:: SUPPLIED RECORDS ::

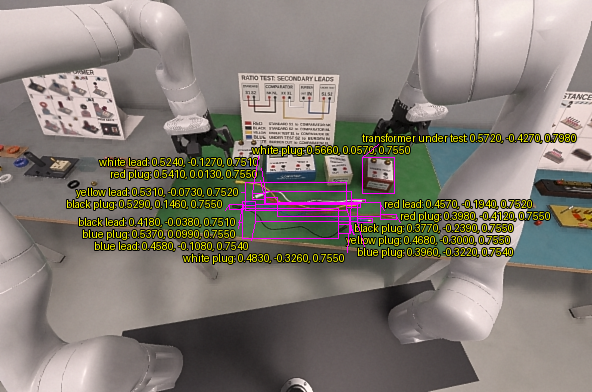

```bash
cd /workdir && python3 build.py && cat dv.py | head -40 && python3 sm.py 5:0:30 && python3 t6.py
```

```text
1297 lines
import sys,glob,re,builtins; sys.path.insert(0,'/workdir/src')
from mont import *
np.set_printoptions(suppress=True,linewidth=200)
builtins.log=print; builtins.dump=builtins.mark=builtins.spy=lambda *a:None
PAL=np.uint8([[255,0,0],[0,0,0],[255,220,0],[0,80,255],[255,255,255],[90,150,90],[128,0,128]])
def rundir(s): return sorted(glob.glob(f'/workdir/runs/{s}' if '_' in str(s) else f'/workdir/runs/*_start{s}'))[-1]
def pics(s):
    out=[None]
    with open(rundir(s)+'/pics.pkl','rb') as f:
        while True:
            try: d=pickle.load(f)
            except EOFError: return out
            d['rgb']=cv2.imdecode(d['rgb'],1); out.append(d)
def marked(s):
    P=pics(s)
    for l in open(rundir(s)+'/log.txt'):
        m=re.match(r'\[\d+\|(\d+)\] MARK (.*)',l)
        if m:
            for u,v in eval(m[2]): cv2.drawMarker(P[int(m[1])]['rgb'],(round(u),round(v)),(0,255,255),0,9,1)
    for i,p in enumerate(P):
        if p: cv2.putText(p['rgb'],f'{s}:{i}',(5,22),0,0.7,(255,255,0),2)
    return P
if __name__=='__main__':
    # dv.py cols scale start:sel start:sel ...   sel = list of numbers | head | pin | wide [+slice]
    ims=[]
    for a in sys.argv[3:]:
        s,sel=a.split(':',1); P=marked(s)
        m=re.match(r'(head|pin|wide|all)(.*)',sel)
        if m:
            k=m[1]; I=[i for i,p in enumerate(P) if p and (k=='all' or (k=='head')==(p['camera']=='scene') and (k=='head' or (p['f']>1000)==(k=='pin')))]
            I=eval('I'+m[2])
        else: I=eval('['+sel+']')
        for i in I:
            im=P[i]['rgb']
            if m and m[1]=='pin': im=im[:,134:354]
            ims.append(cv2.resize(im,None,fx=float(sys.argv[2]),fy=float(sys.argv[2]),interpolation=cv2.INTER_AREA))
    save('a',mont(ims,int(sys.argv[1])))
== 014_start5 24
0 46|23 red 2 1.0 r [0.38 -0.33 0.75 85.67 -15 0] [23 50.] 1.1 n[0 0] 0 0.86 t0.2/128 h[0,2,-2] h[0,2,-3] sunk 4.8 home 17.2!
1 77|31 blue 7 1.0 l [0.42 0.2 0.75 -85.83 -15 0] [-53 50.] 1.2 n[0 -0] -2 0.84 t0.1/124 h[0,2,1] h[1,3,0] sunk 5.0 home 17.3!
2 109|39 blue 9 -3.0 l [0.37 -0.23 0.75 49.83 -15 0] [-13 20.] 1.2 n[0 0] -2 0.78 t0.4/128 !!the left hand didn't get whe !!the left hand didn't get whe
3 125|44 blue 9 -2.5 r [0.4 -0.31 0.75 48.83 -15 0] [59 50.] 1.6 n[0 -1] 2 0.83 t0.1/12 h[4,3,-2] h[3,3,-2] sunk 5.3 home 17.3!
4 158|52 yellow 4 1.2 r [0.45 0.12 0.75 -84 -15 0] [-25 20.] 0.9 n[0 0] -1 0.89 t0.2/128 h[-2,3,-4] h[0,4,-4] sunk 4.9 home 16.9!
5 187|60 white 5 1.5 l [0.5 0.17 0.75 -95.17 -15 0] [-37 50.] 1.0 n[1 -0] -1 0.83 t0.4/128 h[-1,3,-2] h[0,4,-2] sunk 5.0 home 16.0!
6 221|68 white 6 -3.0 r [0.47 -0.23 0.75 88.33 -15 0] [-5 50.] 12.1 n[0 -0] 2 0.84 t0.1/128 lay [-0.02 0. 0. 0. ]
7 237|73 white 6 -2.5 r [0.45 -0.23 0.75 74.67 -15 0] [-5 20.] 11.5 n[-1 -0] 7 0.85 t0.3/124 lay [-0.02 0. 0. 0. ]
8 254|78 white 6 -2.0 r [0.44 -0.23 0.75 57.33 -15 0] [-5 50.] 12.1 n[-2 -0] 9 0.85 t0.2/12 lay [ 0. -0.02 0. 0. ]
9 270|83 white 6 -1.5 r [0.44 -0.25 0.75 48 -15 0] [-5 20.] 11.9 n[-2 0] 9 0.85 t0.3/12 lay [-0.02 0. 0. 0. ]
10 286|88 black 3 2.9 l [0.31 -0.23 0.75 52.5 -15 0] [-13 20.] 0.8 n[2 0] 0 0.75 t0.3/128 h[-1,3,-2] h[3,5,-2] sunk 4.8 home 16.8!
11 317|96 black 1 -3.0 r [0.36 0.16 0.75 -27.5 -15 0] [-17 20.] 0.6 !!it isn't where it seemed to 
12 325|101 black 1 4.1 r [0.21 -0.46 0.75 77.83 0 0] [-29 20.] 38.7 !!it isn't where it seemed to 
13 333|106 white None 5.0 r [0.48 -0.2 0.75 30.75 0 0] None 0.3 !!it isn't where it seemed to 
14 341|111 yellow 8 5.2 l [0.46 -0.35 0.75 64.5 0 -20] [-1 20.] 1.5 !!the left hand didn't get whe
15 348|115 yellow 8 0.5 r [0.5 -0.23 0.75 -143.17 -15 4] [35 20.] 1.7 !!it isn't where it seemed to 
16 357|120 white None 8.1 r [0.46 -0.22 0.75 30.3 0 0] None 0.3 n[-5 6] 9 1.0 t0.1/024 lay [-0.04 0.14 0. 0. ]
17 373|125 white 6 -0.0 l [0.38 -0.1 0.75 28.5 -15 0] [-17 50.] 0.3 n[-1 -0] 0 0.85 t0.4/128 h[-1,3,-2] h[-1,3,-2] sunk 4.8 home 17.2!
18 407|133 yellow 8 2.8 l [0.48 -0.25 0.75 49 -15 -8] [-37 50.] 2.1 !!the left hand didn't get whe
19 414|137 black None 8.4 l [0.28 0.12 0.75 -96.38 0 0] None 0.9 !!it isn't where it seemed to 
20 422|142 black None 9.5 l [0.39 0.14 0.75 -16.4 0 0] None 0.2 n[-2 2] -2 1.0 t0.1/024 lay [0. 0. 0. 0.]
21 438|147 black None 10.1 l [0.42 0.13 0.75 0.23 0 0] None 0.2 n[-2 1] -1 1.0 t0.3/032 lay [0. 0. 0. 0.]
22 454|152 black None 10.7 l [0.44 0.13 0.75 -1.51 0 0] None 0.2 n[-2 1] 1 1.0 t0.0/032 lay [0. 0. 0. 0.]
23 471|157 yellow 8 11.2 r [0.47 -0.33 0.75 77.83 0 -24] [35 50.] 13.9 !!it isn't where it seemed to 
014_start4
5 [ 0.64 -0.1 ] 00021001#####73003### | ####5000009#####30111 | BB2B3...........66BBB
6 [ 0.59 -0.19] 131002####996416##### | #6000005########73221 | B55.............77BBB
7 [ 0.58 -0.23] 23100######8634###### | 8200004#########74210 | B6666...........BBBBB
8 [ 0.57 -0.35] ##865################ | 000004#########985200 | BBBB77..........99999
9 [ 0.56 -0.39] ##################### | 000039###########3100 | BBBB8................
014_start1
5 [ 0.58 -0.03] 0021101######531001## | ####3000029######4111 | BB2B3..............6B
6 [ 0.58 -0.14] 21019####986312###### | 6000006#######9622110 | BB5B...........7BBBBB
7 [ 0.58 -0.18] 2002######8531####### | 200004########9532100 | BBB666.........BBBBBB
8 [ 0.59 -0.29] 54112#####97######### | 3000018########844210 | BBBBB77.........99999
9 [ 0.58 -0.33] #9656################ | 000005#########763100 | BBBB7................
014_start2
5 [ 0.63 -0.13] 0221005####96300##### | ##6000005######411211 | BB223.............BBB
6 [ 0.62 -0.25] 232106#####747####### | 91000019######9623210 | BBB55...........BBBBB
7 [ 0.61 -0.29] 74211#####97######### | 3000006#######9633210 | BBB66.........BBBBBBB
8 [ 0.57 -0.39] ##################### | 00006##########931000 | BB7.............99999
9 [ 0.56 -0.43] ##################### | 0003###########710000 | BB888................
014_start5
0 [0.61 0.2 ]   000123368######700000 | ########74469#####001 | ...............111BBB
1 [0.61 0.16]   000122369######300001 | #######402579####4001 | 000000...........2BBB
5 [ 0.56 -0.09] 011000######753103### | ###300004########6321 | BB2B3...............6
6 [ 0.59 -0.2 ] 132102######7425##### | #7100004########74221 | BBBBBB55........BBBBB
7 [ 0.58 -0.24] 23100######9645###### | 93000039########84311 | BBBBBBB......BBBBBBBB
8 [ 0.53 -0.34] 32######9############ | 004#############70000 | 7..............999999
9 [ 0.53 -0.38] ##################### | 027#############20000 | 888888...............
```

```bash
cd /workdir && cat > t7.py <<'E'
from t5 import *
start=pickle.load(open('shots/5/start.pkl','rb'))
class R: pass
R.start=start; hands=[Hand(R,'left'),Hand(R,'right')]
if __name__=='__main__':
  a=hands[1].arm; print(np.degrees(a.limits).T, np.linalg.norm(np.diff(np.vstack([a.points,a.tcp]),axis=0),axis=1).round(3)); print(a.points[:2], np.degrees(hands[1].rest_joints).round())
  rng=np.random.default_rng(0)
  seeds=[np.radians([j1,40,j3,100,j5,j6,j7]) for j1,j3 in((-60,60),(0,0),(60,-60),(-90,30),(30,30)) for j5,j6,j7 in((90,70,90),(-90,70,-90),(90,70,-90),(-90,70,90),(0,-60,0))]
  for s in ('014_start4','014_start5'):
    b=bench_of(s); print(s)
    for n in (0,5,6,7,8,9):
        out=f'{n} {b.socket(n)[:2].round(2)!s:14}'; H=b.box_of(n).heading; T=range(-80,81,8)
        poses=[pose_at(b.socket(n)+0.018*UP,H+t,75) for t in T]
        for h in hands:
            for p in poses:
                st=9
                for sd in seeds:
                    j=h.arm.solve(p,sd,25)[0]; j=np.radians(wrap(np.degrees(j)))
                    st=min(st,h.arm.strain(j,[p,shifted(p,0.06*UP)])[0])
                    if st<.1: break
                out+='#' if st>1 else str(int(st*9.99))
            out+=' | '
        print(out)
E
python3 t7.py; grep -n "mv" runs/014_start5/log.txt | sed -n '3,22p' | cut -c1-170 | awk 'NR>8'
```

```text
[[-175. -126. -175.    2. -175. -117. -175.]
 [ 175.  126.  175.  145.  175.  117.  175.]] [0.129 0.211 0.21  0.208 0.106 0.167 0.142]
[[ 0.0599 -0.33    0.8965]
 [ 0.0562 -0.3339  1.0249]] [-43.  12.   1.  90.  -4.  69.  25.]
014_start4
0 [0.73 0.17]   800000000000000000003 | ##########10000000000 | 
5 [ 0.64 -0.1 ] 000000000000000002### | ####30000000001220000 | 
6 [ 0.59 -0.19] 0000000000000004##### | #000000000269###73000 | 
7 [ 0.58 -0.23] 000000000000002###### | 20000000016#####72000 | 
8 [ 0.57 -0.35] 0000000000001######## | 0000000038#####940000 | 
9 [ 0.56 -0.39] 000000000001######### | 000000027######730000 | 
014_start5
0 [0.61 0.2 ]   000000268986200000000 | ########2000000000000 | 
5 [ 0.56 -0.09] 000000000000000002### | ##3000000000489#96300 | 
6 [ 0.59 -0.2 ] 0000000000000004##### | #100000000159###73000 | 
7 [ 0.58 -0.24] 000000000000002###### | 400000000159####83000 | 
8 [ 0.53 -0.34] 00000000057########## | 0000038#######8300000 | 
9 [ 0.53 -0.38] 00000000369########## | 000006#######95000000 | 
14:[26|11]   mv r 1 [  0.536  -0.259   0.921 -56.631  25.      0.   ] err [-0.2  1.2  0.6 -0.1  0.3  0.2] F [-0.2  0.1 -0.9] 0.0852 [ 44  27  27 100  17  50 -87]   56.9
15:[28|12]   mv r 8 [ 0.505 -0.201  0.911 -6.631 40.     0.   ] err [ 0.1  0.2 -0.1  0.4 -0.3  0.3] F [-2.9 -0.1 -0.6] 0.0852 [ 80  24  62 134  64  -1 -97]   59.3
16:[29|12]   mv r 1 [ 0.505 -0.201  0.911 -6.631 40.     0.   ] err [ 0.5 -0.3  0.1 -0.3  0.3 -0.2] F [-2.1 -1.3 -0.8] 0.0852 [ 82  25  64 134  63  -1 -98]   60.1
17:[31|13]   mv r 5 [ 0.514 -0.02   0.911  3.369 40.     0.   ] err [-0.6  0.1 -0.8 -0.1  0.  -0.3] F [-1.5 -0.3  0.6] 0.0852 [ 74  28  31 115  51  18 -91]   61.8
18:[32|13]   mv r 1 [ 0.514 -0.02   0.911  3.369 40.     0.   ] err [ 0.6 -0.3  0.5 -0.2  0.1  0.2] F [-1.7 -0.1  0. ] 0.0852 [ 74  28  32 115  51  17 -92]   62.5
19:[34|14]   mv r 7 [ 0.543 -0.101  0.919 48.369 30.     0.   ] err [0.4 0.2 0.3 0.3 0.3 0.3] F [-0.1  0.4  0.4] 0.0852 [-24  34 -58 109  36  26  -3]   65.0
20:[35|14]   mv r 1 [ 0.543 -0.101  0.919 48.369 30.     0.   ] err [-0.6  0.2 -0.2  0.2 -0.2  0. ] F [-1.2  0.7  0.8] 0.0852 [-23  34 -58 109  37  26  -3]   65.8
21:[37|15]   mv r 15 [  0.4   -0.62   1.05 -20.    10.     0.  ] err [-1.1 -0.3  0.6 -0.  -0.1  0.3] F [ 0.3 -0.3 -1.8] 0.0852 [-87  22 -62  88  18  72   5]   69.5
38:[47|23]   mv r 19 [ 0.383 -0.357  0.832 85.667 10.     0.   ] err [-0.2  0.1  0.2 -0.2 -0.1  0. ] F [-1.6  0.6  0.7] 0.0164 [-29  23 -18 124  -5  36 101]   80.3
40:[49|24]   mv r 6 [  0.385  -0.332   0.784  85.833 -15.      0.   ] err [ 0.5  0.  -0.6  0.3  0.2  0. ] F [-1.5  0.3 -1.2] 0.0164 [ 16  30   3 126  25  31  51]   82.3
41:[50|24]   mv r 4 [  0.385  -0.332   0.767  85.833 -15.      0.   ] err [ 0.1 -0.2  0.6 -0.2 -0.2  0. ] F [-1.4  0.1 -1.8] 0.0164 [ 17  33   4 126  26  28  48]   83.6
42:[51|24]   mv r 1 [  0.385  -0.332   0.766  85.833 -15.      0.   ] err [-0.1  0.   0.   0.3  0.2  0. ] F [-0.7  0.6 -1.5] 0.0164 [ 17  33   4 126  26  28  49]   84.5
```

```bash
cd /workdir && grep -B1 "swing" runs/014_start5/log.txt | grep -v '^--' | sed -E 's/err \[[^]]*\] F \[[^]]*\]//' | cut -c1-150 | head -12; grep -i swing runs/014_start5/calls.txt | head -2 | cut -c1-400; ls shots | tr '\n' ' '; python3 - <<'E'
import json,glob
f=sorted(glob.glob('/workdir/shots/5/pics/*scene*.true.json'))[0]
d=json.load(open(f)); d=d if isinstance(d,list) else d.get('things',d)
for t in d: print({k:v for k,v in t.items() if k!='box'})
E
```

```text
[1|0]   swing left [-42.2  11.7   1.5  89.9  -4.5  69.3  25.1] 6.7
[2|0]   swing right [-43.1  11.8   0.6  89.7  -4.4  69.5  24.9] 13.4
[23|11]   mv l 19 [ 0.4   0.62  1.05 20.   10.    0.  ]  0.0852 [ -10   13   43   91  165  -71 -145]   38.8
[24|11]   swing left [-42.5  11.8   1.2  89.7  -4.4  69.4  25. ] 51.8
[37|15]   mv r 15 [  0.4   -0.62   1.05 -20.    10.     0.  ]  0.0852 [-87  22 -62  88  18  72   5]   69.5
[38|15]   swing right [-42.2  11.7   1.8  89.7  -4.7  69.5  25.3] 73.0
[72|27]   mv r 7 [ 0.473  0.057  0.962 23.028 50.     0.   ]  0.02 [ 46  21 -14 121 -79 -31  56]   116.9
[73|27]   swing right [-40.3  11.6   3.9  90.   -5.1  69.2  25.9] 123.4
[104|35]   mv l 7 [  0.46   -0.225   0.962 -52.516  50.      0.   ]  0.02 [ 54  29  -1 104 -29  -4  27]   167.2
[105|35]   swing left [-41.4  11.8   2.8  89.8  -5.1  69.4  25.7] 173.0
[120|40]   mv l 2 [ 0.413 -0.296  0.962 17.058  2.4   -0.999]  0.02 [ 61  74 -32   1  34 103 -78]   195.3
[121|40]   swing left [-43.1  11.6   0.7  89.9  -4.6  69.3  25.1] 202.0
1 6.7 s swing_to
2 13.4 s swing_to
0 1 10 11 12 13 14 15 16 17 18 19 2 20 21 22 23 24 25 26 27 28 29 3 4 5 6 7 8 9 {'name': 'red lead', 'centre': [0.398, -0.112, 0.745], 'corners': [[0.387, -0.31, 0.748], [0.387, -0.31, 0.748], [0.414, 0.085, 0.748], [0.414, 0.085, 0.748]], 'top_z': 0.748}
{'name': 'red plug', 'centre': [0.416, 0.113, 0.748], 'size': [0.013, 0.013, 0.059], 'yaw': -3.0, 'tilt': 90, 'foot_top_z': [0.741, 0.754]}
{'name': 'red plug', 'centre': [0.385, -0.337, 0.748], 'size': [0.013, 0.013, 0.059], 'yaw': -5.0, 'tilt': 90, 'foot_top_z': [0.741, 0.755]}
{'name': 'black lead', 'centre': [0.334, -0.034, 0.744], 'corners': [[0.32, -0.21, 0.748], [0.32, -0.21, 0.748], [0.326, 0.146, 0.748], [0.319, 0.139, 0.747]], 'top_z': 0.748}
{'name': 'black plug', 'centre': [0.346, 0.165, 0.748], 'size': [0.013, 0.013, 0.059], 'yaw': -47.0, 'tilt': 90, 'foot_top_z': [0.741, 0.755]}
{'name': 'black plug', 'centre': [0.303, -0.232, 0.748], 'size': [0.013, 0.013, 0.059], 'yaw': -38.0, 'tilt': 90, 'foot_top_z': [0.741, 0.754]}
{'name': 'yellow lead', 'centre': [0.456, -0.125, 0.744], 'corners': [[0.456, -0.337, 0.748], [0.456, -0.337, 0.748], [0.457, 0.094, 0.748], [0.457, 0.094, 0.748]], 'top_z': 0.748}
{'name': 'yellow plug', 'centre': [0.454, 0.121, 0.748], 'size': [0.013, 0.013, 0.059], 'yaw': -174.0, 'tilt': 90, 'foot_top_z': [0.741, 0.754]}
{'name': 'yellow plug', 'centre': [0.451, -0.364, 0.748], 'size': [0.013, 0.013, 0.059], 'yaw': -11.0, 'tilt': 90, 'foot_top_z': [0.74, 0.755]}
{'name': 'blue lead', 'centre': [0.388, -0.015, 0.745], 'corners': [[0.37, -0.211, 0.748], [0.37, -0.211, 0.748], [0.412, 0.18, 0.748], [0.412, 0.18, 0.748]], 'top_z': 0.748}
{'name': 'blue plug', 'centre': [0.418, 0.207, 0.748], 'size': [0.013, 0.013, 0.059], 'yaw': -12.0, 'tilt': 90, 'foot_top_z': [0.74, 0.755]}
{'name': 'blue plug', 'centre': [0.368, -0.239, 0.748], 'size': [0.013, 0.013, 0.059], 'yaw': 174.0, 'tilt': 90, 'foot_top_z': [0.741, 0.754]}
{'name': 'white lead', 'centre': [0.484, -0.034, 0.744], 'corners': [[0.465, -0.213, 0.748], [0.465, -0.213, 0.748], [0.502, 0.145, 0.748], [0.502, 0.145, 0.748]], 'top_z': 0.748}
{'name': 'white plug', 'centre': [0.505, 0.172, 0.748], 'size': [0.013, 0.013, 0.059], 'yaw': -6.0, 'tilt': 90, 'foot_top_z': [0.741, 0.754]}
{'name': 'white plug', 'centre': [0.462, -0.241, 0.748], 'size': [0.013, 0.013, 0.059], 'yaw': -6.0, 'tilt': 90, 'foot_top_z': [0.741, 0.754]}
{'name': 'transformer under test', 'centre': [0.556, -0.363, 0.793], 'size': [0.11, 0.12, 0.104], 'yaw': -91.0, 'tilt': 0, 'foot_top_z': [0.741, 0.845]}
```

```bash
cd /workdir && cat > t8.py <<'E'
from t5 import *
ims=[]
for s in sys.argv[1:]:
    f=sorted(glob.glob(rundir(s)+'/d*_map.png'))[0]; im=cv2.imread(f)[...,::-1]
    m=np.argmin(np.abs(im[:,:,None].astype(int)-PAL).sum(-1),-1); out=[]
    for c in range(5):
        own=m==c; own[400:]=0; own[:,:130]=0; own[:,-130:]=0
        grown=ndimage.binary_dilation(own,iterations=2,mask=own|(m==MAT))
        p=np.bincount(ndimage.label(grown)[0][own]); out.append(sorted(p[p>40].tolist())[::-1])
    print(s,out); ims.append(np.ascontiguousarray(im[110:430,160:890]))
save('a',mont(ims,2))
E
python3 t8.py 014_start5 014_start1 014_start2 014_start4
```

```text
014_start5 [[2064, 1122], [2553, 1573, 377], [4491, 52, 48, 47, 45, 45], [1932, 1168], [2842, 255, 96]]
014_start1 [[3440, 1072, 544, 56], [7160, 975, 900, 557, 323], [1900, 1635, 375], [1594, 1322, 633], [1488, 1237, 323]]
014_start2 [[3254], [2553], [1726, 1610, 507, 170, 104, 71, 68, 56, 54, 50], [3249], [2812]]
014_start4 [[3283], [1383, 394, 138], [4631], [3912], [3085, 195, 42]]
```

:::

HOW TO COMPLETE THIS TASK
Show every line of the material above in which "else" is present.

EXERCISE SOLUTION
def rundir(s): return sorted(glob.glob(f'/workdir/runs/{s}' if '_' in str(s) else f'/workdir/runs/*_start{s}'))[-1]
        else: I=eval('['+sel+']')
                out+='#' if st>1 else str(int(st*9.99))
d=json.load(open(f)); d=d if isinstance(d,list) else d.get('things',d)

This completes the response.